VERONA, N.Y. (WKTV) -- Common Core, high stakes testing, these are the words at the center of a lot of controversy in the state of New York.
The man who rolled out the Common Core, State Education Commissioner John King, spent time with students in Verona Wednesday- a week ahead of the math standardized tests.
Many parents say the standardized tests are high stakes and stressful for their kids, but at the JD George Elementary School they're turning them into a celebration. So, King is praising the district's approach and hoping others follow suit.
King looked on as students added prefixes to words and solved math problems.
"Seeing students engaged, learning how to improve their writing, learning how to do problem solving and math exactly the things we know our students need for success in college careers and life," said King.
King hopes by 2022 all graduates will be college and career ready as opposed to the current one third. But, many parents say the standardized testing has put too much pressure on their kids and reduces them to numbers. Many students refused to take the English tests earlier this month. King says districts can lose state funding but that shouldn't be the focus.
"It's disappointing that some folks lost the opportunity to have that information on how their students are doing. Hopefully we'll continue to work to help those parents understand the value of the assessments and of that information about how their students are doing against common standard," said King.
Now with math tests a week away, King hopes districts state-wide will take this optimistic approach.

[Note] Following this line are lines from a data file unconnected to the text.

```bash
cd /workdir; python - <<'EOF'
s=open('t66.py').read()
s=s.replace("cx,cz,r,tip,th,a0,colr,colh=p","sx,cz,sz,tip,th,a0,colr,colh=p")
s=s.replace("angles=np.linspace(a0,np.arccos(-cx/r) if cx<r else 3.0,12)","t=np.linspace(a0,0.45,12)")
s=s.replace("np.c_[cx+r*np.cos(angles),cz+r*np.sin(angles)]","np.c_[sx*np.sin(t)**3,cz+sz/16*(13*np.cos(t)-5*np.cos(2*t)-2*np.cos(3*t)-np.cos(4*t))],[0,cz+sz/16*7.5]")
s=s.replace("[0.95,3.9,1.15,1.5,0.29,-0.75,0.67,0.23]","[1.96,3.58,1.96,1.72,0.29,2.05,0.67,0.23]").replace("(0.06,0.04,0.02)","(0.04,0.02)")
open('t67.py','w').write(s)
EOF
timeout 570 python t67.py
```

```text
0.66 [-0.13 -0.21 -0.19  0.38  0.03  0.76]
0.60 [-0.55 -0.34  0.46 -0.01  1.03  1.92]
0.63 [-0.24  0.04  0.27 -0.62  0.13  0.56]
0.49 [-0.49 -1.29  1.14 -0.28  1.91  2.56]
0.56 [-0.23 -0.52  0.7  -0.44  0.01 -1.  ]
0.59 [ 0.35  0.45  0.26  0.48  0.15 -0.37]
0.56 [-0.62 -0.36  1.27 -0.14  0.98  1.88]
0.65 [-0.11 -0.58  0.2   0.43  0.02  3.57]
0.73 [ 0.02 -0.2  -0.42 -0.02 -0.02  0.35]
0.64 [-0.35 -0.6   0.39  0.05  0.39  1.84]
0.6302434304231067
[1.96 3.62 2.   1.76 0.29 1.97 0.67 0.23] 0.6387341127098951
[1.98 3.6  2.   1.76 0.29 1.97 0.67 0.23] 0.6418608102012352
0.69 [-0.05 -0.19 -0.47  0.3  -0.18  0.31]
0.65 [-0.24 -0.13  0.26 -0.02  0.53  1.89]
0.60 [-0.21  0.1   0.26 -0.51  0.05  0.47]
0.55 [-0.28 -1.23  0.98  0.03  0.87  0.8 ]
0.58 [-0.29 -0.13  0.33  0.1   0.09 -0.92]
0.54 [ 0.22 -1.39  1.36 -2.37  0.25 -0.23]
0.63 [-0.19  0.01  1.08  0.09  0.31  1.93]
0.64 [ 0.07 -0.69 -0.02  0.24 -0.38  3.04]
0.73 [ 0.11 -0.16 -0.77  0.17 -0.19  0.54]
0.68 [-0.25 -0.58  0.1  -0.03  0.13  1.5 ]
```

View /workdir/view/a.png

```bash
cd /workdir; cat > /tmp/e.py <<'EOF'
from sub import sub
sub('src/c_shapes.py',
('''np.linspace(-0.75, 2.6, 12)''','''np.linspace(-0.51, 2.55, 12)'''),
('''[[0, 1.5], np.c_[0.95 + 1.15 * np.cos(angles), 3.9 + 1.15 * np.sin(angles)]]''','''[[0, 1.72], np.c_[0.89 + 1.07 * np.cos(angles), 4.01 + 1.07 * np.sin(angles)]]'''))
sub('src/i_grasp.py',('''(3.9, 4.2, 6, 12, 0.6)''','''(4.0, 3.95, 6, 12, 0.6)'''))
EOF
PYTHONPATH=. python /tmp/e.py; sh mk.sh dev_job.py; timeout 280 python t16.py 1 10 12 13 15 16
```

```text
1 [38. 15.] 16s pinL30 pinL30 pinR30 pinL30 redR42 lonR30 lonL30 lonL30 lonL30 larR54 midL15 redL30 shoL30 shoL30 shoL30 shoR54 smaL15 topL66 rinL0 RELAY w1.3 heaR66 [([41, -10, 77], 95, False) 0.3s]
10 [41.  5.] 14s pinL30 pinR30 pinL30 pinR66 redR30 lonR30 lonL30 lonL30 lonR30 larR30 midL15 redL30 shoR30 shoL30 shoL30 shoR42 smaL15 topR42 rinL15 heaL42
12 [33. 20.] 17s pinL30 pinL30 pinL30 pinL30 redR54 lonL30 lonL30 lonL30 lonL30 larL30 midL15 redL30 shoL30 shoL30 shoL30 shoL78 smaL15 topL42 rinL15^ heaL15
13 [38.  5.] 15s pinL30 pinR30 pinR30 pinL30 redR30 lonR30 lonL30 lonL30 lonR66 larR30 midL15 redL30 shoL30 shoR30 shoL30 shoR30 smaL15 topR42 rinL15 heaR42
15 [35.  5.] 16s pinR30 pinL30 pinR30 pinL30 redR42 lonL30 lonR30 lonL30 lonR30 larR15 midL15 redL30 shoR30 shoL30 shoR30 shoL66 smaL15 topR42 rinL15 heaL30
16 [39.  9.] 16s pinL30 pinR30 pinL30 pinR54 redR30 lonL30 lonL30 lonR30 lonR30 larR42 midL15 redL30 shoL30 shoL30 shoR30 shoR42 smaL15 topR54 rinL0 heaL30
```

"Change is always uncomfortable and change can be more challenging for some people than others and so our job is to figure out how we can help to support people through that change. But, the change is change and it will be uncomfortable. We can't make it go away," said Martha Group, superintendent of the VVS Central School District.
Common Core has been implemented in grades kindergarten through grade nine. The next step will be rolling out the curriculum in high schools.